Ideal for live sound, broadcast, post production facilities, and more, SoundGrid provides an extremely low latency environment for high precision Waves audio processing on selected
DiGiCo, Allen & Heath, and Yamaha consoles.
Together with a server, SoundGrid-compatible Waves plugins, a Mac or PC control computer, and an I/O, SoundGrid lets you run a multitude of Waves award-winning reverbs, equalizers, compressors, mix tools, and more.
SoundGrid Key Benefits
- Extremely low latency platform for Waves SoundGrid-compatible plugins
- Runs on standard Intel CPUs and 1Gbps Ethernet networks
- Uses standard computers, switches, and servers
- Integrates with analog and digital mixing consoles
- Provides a complete Redundancy & Recovery system
- Upcoming releases will feature recording capabilities
- Comprises network infrastructure for sound installations
- Includes MultiRack SoundGrid control software
For live sound, broadcast, post production, and more, SoundGrid is a powerful, cost-effective, all-in-one audio networking and processing solution.

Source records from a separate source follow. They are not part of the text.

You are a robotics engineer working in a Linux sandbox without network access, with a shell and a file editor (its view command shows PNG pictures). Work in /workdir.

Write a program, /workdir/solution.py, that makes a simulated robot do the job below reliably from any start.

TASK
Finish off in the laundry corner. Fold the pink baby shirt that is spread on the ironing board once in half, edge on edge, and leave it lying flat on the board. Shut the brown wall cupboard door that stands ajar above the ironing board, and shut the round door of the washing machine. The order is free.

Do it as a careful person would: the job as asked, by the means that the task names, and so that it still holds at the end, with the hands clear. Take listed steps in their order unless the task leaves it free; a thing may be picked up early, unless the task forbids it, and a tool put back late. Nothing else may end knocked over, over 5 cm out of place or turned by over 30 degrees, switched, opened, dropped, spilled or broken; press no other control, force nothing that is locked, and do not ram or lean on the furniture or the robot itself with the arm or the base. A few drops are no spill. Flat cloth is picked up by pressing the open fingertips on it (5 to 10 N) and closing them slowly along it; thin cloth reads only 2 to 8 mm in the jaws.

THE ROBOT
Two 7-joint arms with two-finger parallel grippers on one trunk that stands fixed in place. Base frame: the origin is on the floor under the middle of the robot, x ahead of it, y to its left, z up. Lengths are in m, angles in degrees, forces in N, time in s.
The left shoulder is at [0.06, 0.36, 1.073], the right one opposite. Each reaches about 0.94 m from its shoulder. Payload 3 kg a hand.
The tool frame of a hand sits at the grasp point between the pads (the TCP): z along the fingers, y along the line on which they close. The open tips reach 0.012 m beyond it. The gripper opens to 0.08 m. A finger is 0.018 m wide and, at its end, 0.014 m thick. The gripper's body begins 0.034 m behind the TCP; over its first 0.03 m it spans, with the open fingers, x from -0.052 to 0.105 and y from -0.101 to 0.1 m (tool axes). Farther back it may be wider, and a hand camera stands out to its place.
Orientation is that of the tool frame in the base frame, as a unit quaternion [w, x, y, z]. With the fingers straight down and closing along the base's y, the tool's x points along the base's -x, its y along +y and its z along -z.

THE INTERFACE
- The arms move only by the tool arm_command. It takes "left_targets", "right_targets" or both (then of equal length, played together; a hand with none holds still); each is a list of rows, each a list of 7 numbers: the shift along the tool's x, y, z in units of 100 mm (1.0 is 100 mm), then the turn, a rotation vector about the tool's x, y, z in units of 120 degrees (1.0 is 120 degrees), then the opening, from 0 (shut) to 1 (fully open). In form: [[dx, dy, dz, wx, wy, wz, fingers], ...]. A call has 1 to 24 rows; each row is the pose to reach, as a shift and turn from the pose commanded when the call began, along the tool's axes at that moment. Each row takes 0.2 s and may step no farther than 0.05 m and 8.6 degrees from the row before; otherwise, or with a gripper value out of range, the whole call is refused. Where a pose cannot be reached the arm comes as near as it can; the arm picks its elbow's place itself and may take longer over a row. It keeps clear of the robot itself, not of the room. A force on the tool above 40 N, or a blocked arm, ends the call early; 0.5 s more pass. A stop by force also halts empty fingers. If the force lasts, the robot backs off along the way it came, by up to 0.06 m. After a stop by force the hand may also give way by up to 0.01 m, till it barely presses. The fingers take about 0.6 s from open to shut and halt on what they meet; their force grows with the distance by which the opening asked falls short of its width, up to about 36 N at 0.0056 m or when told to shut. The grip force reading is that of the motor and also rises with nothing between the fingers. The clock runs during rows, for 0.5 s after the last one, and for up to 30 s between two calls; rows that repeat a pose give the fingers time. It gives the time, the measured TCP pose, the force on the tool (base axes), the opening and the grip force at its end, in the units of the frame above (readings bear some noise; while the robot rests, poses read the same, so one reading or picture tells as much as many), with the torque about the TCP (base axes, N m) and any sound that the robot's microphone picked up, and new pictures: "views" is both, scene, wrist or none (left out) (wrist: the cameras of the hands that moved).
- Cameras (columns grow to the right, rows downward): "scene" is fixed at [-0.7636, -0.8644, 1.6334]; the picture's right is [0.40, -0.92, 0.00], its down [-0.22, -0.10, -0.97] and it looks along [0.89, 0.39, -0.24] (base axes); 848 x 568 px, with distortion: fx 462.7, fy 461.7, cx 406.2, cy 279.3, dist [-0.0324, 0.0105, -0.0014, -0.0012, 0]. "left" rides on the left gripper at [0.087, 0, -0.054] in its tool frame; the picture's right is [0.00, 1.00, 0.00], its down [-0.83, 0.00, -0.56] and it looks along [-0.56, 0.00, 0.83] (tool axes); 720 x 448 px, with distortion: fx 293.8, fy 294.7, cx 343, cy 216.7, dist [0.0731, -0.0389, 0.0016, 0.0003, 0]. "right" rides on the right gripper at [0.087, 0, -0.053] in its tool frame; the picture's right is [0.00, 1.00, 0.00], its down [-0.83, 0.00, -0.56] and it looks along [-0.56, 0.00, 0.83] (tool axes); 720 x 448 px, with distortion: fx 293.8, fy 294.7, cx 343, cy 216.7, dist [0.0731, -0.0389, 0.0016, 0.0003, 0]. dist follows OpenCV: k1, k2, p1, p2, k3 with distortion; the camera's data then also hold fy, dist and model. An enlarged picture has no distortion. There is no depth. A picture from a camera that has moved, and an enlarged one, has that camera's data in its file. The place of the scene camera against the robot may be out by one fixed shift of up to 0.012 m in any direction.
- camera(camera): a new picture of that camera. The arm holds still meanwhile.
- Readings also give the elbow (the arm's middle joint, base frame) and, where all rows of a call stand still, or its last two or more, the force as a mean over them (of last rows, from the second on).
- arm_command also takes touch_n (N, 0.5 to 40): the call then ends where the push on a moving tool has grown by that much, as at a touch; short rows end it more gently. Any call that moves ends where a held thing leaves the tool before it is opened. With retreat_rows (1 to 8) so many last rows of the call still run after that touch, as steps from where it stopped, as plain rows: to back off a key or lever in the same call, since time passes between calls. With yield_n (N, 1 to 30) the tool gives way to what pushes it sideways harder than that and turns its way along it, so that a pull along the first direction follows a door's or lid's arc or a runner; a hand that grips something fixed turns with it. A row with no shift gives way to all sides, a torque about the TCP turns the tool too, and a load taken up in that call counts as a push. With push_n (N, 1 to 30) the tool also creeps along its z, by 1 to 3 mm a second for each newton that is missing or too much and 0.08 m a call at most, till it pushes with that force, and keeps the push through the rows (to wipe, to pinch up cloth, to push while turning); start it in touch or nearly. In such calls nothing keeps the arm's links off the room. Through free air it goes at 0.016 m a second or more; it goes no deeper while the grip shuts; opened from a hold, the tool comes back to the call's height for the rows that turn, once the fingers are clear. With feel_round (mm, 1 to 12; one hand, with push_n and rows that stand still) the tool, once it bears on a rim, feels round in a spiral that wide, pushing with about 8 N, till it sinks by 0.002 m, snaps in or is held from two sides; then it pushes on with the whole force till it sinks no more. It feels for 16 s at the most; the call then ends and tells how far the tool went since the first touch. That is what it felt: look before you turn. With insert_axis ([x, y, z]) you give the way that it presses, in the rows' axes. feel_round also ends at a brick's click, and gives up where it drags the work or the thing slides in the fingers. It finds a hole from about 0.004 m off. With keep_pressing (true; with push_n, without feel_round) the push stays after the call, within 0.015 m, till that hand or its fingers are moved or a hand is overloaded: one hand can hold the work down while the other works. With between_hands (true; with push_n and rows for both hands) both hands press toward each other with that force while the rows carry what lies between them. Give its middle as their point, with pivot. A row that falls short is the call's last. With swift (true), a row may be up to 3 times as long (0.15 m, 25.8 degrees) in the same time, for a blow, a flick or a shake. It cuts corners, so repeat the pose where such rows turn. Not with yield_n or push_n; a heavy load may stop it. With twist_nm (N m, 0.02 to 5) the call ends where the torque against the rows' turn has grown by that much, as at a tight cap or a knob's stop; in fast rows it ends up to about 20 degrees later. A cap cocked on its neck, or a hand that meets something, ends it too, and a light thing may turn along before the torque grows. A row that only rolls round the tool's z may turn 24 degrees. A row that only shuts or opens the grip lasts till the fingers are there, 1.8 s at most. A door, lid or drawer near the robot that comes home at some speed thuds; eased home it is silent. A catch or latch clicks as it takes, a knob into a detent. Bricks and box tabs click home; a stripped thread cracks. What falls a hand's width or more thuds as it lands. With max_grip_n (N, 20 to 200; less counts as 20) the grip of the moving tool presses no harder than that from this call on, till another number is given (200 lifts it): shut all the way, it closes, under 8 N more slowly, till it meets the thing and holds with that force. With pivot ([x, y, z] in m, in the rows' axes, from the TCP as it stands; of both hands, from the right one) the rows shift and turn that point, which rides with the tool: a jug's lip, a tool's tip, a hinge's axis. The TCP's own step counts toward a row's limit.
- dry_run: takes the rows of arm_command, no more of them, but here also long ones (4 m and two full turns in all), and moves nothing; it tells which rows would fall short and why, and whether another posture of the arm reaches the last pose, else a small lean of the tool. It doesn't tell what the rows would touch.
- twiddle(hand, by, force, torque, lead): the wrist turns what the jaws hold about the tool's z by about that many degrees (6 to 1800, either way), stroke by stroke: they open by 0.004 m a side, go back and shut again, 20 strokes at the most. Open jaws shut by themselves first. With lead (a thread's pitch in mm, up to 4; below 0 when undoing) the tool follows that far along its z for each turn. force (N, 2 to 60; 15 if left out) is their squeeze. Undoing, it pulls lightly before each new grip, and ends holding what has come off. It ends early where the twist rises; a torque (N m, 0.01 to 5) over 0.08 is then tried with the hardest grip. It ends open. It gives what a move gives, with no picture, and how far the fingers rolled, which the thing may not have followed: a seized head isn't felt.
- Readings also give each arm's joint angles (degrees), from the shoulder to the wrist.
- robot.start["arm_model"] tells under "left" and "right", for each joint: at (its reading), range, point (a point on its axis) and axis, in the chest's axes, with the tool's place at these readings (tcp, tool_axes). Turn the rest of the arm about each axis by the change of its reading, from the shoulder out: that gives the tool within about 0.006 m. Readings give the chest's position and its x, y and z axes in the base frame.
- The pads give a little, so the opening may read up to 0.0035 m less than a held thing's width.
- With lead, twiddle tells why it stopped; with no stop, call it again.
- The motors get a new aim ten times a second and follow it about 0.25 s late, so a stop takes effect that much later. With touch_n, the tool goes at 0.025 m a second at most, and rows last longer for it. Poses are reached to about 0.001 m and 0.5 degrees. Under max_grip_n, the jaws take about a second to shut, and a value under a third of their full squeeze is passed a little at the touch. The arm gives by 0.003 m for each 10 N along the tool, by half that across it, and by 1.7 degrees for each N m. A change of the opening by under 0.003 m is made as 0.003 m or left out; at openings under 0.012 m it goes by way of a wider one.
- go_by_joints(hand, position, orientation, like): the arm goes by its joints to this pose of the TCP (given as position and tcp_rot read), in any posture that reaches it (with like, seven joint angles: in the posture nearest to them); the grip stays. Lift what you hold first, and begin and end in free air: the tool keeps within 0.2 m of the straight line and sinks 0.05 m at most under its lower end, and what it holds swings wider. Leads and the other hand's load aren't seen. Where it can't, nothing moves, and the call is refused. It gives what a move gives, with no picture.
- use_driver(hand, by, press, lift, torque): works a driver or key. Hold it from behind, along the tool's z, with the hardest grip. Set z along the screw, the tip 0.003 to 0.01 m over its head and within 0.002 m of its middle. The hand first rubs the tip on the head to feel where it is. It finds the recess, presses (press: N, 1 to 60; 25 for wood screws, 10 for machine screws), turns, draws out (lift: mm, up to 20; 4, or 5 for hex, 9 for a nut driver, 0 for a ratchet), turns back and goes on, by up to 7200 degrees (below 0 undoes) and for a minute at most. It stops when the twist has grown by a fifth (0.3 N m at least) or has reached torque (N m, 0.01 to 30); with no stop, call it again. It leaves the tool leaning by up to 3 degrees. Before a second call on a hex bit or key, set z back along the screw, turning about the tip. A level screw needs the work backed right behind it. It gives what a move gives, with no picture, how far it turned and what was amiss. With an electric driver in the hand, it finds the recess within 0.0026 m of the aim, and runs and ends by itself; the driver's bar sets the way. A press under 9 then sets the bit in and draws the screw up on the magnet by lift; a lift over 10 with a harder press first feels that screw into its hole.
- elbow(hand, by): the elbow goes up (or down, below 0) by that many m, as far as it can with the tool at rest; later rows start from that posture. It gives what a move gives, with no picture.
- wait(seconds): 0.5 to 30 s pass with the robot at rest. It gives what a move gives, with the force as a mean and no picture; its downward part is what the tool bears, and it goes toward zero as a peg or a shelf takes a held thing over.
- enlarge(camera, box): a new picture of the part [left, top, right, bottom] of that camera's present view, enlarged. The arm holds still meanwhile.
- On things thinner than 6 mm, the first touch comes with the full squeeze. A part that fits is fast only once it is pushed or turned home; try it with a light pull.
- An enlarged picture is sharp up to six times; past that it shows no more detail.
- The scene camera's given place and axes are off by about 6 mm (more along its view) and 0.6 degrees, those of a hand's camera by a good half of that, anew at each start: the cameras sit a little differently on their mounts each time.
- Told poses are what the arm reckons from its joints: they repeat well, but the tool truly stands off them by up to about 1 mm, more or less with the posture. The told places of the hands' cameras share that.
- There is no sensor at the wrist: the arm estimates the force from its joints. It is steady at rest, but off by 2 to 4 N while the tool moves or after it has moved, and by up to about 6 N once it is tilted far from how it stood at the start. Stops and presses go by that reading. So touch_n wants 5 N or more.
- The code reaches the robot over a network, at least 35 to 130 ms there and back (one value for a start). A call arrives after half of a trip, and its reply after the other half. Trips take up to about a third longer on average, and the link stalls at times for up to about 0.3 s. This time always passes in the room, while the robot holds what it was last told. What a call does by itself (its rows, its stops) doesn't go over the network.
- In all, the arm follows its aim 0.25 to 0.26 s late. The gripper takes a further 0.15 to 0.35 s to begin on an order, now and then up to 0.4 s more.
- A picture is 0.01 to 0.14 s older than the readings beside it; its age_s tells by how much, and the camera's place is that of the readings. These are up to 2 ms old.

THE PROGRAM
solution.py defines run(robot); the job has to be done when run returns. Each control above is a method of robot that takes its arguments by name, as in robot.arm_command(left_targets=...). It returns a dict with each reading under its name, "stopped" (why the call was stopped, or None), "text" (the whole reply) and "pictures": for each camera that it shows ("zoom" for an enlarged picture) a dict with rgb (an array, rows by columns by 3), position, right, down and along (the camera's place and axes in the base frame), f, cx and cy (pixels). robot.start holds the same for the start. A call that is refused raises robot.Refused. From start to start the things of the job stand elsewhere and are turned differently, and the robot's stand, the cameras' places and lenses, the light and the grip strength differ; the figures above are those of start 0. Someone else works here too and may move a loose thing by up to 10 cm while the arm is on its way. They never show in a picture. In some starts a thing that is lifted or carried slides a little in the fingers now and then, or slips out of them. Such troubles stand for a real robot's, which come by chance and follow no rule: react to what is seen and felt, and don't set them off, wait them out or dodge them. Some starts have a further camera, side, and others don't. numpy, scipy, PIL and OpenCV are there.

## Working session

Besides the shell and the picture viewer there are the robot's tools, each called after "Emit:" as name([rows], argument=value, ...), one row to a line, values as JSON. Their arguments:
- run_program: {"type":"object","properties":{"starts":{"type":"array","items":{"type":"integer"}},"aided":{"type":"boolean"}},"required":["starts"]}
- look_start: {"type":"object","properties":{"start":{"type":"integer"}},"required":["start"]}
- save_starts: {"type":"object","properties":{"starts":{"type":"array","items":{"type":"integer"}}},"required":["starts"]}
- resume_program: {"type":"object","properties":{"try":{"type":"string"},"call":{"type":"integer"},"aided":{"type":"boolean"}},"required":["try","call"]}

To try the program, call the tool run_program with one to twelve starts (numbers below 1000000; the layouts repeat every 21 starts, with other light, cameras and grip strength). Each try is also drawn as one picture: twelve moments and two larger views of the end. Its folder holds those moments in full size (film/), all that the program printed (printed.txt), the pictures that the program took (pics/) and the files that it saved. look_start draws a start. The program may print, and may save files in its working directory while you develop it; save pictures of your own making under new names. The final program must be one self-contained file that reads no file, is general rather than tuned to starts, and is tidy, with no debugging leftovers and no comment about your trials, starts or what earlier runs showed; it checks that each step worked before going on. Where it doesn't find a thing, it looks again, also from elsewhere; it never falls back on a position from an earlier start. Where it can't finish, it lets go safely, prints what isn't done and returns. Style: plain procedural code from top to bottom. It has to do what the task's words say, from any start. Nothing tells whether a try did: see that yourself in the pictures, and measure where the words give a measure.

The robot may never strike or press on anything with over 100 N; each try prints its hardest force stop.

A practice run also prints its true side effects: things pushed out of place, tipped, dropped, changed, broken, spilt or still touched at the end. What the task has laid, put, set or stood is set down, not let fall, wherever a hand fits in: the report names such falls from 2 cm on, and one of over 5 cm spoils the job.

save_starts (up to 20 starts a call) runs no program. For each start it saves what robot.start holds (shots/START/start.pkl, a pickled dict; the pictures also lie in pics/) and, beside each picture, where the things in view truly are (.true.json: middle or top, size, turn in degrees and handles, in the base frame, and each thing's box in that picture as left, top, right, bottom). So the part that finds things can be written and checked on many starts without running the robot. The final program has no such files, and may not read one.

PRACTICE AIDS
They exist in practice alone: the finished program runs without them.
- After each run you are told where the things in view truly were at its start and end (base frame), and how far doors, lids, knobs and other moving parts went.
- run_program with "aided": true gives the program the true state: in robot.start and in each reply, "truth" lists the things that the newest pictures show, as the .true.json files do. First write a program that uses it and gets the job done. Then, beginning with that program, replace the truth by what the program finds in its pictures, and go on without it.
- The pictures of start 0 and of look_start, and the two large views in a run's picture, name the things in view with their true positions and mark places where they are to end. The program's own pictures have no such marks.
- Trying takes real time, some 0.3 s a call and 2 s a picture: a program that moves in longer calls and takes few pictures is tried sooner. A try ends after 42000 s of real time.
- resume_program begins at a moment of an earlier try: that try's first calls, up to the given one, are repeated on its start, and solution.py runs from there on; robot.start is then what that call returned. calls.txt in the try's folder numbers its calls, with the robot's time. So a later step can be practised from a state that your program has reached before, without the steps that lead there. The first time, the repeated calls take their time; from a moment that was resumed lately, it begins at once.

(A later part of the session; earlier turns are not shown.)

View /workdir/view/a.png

SoundGrid is an Audio-over-Ethernet networking and processing technology developed by Waves. SoundGrid provides extremely low latency, high channel-count Waves audio processing using standard Intel CPUs and 1Gbps Ethernet networks for live sound and other real-time professional audio applications. Real-time audio processing is performed on standard Intel-based plugin servers, running a Waves-customized real-time version of Linux.
Audio Transport and System Control
SoundGrid is a proprietary Ethernet Layer 2 protocol and EtherType. Audio is transported and routed between networked I/O devices and is processed on Plugin Servers connected to the same network. The I/O device converts SoundGrid packets to standard and proprietary audio protocol schemes.
Taking advantage of today’s extraordinary CPU power and the memory capabilities of Native processing, SoundGrid runs on standard CPUs under custom optimized Linux OS, resulting in predictability, stability, and low latency that was previously exclusive to dedicated DSP-based systems. Consequently, SoundGrid can run large numbers of Waves plugins, as well as extremely CPU-intensive plugins that are beyond the capabilities of DSP-based systems.
Separate computers form the basis of the SoundGrid processing ability:
- SoundGrid Server(s), CPUs dedicated exclusively to audio processing running a customized Linux OS that is optimized for audio processing.
- SoundGrid Host, a standard Windows or Mac computer that runs the SoundGrid host application and GUI functions.
This division of labor between the audio processing CPUs and the host application CPUs is the key to the high performance, stability, and low latency achieved by SoundGrid.
Audio is interfaced with SoundGrid by integrating a SoundGrid-programmed FPGA (Xilinx Spartan 3) into a mixing console’s I/O ports. The FPGA receives I2S or other audio signal formats and converts them to the SoundGrid format. The FPGA is also used to transfer control messages between control nodes external to the SoundGrid network and the SoundGrid control application.
SoundGrid audio processing, connections, system configuration and monitoring are controlled by the MultiRack SoundGrid control application, which runs on standard Windows and Mac computers, including embedded systems. MultiRack SoundGrid displays rows of virtual plugin chains, named Racks, each of which chains up to eight Waves plugins. A Rack processes audio coming from a user-selected input and sends the processed output to a user-selected output. MultiRack SoundGrid offers remote parameter control and navigation over MIDI, or over an inter-application API by integration with the console’s host application.
System configuration data is part of the SoundGrid protocol, allowing the user to:
- Connect and route audio between system components
- Configure I/O devices
- Configure Plugin Servers
- Set system sample rate, block size, and latency
- Monitor and control system and component status
- Set redundancy and recovery modes
SoundGrid systems can be easily configured for optimal effectiveness per channel-count, processing capabilities, routing, and sample rate, and are easily scaled and expanded by adding I/O or processing devices as required.